Most people ride with Stirrup hobbles on their saddles, not only to keep the stirrup leathers together, but to keep the Blevins Buckle keeper from sliding off the stirrup leather. On a couple of saddle's I not only use a stirrups bobble but I use a slotted concho and length of saddle string to create a button on the bottom of the stirrup leather to catch a loose Blevins Buckle keeper as a backup to the stirrup hobble. You can run the piece of saddle string through two of the holes intended for the blevins buckle, or you can punch a new hole new to an existing hole for the saddle string to be run through the slotted concho. The photo at right shows the blevins buckle keeper and the slotted concho I rigged at the bottom of the stirrup leather.

The photo below shows how this appears when the stirrup is turned when your foot is in it.  It does not interfere with my boot going in or coming out of the stirrup

I was in a Jackpot the other weekend when one of my partners lost her Blevins Buckle keeper. She did not have any stirrup hobbles, so when she eventually found it and got her saddle all sorted out, we ran a short piece of saddle string through a couple of the holes below the Blevins Buckle to catch the Keeper if it came loose again.  Always handy to keep an extra piece or two of leather strings around. 
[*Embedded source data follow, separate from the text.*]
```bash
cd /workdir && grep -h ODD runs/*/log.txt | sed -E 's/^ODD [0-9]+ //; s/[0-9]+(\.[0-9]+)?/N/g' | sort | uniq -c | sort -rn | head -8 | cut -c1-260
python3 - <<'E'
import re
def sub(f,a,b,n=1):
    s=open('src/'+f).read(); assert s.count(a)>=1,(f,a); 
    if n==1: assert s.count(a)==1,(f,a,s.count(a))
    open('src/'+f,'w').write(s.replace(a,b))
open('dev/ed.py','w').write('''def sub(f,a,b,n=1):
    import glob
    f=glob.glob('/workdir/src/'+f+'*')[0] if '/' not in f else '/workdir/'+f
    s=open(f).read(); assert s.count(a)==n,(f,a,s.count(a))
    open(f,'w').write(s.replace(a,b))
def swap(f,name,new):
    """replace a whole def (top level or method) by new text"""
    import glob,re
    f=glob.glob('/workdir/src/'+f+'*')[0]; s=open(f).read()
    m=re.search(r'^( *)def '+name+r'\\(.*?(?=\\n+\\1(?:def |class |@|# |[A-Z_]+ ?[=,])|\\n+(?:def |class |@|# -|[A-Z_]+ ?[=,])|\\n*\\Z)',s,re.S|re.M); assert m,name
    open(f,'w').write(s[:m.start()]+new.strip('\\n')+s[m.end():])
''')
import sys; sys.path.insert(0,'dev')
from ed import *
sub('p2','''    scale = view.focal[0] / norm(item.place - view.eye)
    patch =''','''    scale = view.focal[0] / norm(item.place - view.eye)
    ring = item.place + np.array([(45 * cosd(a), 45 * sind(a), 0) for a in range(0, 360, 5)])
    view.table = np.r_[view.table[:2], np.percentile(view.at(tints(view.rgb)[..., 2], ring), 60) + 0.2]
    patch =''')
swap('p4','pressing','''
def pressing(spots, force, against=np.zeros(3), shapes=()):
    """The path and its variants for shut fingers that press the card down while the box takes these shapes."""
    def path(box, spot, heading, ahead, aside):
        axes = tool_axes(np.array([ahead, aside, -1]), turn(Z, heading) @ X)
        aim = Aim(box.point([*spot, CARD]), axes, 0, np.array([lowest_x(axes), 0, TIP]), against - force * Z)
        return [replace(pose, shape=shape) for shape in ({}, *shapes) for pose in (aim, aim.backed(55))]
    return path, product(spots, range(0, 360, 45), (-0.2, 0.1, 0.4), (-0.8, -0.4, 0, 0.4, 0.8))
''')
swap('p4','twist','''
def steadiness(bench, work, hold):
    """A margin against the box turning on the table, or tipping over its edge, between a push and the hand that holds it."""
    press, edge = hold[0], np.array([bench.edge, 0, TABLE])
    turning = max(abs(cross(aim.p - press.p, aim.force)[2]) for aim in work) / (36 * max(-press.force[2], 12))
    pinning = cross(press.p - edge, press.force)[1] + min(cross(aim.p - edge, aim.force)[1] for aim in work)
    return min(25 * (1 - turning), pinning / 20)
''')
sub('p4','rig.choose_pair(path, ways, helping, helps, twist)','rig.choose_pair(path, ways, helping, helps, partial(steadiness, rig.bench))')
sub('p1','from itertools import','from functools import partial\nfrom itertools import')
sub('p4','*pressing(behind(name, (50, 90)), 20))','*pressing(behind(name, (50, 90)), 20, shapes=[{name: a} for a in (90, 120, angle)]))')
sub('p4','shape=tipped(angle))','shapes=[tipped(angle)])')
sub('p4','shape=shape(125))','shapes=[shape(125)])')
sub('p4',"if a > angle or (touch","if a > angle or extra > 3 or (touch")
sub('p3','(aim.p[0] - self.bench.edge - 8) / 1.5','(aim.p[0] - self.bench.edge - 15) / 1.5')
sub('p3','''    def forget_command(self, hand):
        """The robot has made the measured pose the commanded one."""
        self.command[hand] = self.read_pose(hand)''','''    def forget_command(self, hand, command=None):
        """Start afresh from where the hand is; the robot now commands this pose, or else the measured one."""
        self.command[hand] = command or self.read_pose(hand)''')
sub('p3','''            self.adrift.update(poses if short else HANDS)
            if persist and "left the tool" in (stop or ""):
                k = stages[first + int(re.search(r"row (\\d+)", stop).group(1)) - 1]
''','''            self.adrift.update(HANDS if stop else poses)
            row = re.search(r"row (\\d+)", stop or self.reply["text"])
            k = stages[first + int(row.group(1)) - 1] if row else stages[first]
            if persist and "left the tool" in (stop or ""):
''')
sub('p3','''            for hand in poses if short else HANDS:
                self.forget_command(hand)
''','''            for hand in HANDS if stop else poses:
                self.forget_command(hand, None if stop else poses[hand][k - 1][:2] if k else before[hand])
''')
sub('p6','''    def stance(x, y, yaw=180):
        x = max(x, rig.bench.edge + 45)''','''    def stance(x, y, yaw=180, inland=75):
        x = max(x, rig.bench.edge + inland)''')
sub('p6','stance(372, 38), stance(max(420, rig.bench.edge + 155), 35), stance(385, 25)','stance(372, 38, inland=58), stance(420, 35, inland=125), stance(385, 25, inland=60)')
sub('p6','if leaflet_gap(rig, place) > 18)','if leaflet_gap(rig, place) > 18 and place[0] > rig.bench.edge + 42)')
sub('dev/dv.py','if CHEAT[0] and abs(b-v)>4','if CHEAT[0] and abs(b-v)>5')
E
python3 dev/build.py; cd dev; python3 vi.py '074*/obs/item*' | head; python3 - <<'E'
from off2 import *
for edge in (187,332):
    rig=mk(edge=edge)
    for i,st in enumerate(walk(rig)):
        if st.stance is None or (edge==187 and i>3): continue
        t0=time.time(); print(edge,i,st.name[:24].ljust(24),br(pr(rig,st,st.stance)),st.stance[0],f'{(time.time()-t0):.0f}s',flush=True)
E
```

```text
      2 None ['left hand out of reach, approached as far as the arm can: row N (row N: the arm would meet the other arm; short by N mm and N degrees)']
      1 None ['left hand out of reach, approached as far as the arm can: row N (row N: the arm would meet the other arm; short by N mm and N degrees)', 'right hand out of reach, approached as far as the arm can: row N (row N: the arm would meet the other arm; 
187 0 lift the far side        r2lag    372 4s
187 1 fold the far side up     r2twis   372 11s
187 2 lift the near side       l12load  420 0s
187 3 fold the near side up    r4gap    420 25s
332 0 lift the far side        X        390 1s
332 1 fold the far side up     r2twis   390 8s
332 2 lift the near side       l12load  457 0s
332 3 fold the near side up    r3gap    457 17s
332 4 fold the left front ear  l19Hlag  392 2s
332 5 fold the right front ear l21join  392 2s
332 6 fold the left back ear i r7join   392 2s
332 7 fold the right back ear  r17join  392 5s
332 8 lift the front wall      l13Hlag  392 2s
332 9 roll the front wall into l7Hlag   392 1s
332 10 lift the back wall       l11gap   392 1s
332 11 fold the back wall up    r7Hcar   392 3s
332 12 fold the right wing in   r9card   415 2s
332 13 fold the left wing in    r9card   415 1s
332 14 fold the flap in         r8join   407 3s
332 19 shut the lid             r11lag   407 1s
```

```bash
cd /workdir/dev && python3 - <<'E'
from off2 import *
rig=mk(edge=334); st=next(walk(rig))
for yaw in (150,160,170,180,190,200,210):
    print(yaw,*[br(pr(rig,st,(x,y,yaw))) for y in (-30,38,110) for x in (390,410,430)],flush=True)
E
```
Some of us short legged riders will also have the issue of too long of stirrup leathers producing a length of leather hanging down. Not necessarily a good idea to cut these off as it restricts lengthening the stirrups for longer legged riders.

Usually the excess length is wrapped around and kept in place with the stirrup hobble, but sometimes it's not long enough do that. On one of my saddles the excess stirrup leather was too short to wrap around so I punched three holes in the bottom of the excess stirrup leather and tied it into the stirrup hobble. The photo below shows how that is rigged and how that looks. Hope this helps someone out there that may have this similar problem.